I also played Mystic Snakes again once they were Timeshifted in Time Spiral. I played UG tempo in both Block and Standard Constructed formats. 

It’s also a fantastic budget card for Commander decks, especially considering the great blink options that can be paired with it to reuse its ETB counterspell ability. In terms of being a quality card that is also iconic, I have no problem with letting Mystic Snake slither into the number two spot on my list. 

1. Sakura-Tribe Elder

Sakura-Tribe Elder

There was no way anyone but “Donny” would earn my checkmark as the best Snake to ever see print. In its time and over the years, Sakura-Tribe Elder has an incredible legacy of helping to shape not only the color green but Magic play patterns. 
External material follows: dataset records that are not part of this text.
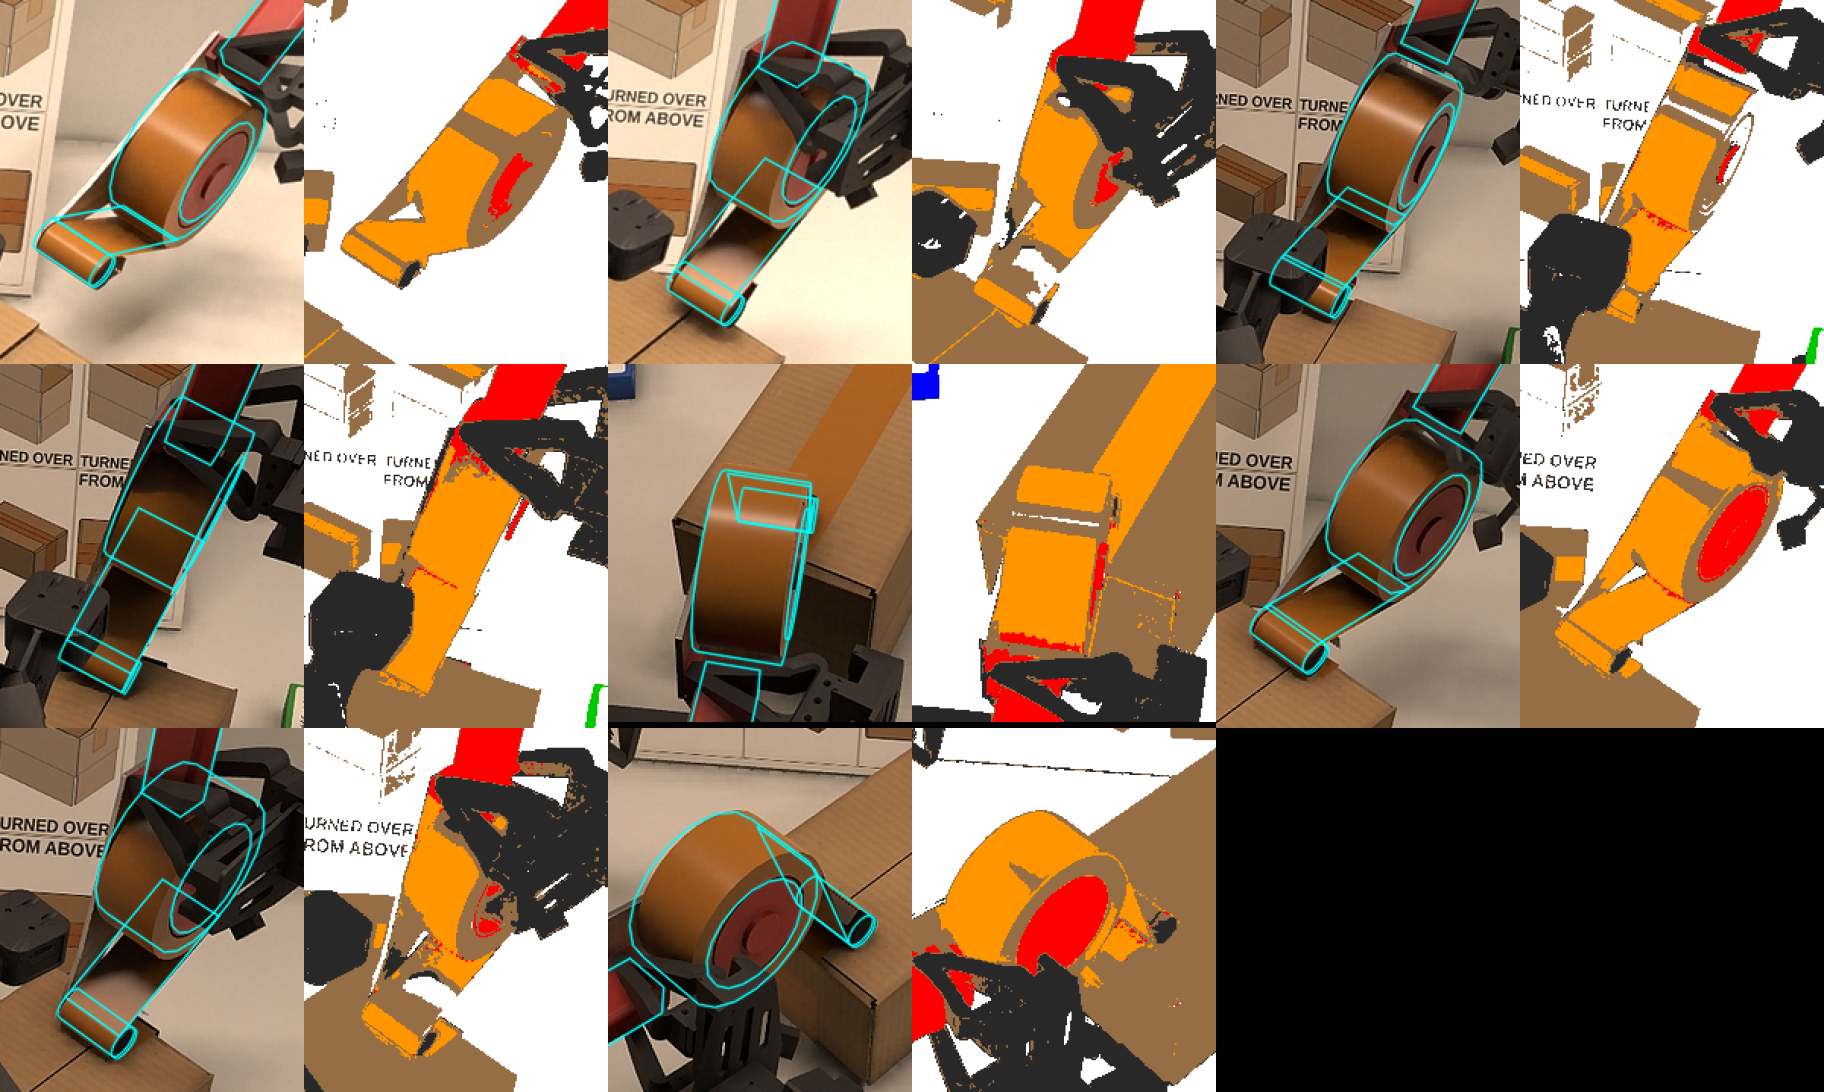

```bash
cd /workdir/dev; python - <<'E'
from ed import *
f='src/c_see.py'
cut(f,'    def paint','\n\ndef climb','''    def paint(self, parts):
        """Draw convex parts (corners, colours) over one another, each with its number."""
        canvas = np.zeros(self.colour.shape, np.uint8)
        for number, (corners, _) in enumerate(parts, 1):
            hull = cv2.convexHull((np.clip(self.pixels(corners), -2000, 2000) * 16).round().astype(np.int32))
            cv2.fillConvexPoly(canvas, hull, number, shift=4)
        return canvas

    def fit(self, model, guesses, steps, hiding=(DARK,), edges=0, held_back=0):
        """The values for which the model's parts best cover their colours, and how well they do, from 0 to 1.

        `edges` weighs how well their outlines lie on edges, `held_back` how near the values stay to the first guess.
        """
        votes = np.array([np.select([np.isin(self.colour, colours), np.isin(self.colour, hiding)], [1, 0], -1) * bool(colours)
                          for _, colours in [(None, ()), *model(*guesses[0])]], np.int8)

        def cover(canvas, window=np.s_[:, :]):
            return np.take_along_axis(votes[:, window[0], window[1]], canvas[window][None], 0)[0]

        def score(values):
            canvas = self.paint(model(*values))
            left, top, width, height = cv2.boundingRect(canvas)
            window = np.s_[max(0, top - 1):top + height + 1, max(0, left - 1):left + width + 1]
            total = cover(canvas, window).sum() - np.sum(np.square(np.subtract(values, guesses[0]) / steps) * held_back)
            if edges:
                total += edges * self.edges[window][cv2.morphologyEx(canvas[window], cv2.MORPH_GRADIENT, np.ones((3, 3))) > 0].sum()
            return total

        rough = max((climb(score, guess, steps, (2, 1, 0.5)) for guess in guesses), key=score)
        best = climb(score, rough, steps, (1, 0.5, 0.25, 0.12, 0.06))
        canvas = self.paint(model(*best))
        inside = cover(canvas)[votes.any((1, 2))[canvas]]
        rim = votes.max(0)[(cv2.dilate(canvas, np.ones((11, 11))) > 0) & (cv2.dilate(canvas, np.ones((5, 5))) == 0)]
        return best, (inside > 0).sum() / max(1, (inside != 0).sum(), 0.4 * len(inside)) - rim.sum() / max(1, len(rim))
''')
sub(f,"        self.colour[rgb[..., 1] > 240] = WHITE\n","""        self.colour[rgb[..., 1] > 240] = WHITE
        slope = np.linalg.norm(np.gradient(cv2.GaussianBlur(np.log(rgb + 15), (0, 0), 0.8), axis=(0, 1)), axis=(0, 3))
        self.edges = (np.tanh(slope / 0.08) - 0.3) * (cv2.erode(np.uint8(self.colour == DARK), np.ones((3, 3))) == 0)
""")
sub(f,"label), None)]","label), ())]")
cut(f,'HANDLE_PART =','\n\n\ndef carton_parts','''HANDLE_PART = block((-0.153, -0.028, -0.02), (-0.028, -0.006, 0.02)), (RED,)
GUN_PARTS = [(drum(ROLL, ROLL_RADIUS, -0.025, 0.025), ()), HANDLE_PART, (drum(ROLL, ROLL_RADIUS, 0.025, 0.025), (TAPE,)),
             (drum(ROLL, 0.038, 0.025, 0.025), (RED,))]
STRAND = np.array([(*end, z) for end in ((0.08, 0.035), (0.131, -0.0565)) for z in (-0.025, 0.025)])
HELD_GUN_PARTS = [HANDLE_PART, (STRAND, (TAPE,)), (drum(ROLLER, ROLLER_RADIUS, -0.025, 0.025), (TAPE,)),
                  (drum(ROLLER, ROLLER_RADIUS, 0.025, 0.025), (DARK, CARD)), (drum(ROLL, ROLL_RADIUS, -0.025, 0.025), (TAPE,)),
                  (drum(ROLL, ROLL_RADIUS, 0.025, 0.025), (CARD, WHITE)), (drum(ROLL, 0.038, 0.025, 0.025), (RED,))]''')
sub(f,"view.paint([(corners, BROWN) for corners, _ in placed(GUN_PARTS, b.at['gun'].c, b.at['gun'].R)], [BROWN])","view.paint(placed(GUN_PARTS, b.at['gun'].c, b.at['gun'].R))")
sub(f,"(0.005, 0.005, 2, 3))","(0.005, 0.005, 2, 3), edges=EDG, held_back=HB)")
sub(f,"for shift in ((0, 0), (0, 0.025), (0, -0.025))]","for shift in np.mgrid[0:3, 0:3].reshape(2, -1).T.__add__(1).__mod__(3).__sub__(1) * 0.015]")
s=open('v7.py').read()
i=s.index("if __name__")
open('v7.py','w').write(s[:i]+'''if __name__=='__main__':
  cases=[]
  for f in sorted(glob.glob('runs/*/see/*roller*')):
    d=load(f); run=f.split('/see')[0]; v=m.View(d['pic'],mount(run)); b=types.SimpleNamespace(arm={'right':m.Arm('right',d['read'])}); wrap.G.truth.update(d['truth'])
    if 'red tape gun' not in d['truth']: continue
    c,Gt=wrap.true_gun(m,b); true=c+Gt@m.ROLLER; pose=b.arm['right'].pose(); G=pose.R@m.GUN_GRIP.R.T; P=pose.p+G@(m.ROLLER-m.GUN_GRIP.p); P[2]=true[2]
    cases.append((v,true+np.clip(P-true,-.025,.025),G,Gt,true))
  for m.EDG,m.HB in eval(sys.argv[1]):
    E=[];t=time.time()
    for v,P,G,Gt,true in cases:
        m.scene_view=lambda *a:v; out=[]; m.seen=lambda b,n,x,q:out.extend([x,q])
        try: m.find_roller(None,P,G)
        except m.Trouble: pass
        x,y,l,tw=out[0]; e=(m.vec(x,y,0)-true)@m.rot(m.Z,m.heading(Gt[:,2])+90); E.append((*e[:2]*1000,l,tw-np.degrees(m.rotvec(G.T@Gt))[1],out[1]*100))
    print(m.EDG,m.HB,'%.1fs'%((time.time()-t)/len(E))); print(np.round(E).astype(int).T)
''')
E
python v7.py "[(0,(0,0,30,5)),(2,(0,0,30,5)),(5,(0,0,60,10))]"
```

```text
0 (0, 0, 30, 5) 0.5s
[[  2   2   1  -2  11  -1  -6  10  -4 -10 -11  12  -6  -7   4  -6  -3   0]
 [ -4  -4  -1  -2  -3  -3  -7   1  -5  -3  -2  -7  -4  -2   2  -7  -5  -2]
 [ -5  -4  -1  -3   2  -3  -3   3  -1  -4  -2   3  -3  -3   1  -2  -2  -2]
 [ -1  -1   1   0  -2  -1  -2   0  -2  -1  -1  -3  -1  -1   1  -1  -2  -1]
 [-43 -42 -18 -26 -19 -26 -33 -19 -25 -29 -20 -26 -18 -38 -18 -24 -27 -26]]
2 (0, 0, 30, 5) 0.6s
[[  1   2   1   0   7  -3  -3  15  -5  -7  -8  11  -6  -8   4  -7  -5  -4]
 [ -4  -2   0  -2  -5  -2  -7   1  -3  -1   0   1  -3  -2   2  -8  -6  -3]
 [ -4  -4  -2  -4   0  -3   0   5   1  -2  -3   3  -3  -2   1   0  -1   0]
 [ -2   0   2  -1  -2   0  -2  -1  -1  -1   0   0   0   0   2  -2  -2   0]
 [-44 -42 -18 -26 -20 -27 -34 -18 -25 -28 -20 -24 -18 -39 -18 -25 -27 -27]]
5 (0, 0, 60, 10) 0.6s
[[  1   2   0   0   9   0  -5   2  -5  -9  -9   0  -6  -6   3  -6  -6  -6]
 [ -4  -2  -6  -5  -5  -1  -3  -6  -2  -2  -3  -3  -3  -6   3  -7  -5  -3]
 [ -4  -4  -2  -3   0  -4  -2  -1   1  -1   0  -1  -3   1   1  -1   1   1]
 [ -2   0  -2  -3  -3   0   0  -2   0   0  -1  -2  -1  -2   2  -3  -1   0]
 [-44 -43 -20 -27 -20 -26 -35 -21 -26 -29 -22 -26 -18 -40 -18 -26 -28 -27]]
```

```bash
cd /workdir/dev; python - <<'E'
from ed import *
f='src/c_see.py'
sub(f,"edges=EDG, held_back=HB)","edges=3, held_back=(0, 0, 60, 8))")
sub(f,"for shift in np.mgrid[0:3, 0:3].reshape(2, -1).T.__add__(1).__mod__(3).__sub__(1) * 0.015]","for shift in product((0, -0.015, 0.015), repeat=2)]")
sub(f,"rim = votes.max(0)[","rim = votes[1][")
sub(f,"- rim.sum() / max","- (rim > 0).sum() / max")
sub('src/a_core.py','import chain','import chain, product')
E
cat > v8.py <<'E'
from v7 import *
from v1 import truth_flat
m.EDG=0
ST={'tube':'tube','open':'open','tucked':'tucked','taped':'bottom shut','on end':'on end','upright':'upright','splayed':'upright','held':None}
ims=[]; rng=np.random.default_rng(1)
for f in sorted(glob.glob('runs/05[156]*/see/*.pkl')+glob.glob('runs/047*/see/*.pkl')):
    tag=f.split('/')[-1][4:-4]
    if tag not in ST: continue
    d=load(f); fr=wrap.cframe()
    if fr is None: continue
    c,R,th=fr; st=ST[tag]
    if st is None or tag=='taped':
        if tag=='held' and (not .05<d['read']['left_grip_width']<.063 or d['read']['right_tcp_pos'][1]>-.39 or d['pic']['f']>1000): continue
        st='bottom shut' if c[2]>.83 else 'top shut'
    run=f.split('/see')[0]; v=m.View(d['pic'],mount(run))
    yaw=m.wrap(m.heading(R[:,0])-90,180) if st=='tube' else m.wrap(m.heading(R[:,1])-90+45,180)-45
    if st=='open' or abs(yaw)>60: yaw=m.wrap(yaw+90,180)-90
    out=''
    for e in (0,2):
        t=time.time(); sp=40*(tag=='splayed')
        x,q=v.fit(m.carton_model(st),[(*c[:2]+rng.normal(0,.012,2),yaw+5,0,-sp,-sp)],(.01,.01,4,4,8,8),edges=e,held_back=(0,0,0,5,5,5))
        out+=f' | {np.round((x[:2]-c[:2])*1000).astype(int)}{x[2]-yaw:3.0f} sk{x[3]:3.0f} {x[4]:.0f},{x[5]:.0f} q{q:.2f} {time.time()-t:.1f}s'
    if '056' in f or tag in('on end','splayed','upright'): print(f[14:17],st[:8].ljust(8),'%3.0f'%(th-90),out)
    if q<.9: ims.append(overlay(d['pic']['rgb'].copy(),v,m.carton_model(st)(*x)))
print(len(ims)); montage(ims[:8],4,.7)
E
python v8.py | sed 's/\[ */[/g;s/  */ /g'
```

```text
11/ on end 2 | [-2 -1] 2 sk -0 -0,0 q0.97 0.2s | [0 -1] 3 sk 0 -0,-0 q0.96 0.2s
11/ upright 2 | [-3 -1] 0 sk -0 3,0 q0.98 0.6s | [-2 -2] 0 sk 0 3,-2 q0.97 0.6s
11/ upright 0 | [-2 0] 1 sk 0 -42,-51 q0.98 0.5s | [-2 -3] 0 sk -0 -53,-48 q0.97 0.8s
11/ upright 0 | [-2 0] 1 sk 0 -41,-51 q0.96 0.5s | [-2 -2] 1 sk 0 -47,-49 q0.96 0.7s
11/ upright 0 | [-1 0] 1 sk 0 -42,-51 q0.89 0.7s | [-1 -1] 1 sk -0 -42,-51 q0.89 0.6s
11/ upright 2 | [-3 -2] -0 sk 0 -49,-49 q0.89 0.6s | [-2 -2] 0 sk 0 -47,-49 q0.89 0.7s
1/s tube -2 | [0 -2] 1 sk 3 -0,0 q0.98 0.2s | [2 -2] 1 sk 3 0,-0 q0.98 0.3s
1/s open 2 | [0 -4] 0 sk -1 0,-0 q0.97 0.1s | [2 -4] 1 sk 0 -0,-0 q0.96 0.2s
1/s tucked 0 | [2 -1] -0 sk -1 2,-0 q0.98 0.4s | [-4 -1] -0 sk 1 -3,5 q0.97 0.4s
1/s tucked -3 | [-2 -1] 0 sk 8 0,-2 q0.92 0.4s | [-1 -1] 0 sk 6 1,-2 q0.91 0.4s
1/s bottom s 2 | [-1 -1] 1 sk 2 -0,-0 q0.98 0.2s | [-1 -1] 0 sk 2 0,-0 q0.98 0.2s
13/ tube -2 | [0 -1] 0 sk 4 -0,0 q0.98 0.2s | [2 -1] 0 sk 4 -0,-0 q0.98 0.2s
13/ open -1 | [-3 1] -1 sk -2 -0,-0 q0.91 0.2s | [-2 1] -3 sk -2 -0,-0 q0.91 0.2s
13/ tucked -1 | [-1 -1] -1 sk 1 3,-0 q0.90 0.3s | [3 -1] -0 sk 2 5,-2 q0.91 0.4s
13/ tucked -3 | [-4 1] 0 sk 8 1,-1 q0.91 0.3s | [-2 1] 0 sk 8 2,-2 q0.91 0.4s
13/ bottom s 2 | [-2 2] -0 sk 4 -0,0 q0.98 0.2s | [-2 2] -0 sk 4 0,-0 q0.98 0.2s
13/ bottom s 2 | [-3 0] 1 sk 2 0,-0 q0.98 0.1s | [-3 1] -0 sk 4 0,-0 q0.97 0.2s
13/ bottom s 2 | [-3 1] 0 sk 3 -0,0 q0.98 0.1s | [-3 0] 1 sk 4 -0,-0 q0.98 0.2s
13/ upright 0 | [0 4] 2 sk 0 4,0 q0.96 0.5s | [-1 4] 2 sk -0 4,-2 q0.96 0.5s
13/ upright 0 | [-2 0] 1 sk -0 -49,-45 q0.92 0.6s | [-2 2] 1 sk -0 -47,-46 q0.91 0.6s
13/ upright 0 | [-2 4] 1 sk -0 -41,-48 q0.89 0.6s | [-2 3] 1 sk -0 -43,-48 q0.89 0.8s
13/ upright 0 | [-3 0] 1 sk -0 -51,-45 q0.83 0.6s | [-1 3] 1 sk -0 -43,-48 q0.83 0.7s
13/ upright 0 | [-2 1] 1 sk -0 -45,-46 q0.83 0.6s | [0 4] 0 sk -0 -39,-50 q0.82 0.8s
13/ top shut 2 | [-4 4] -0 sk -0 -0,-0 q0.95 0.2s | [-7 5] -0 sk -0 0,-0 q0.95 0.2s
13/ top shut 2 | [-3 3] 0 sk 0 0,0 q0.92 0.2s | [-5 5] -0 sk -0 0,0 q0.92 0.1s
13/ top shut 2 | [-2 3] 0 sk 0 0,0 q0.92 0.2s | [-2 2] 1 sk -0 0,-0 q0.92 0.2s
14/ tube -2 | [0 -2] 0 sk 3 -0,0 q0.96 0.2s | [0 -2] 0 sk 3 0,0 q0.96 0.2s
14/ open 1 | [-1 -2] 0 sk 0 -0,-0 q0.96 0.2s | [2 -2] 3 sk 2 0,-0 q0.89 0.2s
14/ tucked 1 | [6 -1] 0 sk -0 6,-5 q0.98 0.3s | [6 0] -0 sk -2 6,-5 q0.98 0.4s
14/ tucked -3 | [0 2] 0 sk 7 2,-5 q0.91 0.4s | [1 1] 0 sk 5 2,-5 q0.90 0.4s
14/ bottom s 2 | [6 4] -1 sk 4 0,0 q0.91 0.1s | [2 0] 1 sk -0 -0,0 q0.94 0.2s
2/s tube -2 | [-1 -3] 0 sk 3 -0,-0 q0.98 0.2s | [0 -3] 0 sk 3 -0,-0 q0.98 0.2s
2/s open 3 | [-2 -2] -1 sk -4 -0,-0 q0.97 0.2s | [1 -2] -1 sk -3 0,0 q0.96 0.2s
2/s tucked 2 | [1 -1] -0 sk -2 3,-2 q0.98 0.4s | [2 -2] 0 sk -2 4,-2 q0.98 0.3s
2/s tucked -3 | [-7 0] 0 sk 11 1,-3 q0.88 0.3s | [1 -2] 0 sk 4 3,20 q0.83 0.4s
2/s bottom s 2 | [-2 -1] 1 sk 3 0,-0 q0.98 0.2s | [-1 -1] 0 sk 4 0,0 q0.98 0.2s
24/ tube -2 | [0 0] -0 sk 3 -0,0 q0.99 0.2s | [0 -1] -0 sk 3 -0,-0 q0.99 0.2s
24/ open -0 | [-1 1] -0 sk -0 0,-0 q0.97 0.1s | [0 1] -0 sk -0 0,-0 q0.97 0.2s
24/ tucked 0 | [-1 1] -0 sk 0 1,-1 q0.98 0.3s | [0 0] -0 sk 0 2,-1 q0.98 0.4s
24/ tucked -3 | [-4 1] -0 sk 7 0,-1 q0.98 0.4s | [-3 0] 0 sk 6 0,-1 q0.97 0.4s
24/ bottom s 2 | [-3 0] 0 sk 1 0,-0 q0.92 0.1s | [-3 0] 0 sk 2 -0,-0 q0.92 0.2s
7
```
STE immediately put green Tooth and Nail ramp decks onto the map in Standard after Mirrodin block. The card is essentially the best Rampant Growth variant ever printed because it also gives its caster the ability to chump block to prevent damage before sacrificing. It was even better when it first saw print and damage still used the stack. It’s Rampant Growth – but with a body that provides more options. There are also a lot of mechanisms to recur or replay creatures as a mana sink and Sakura-Tribe Elder is a fantastic card to recur in multiplayer to help continue to develop a lot of mana.

Looking back, the printings of Eternal Witness and Sakura-Tribe Elder (in two sets right after one another) signify the color pie shift that brought green from the bottom of the basement and trended it toward being what is now debatably the best color in Magic (Tarmogoyf didn’t hurt either…). 

Without much thought, I’d put a Sakura-Tribe Elder into basically any green Commander deck that I’d ever build.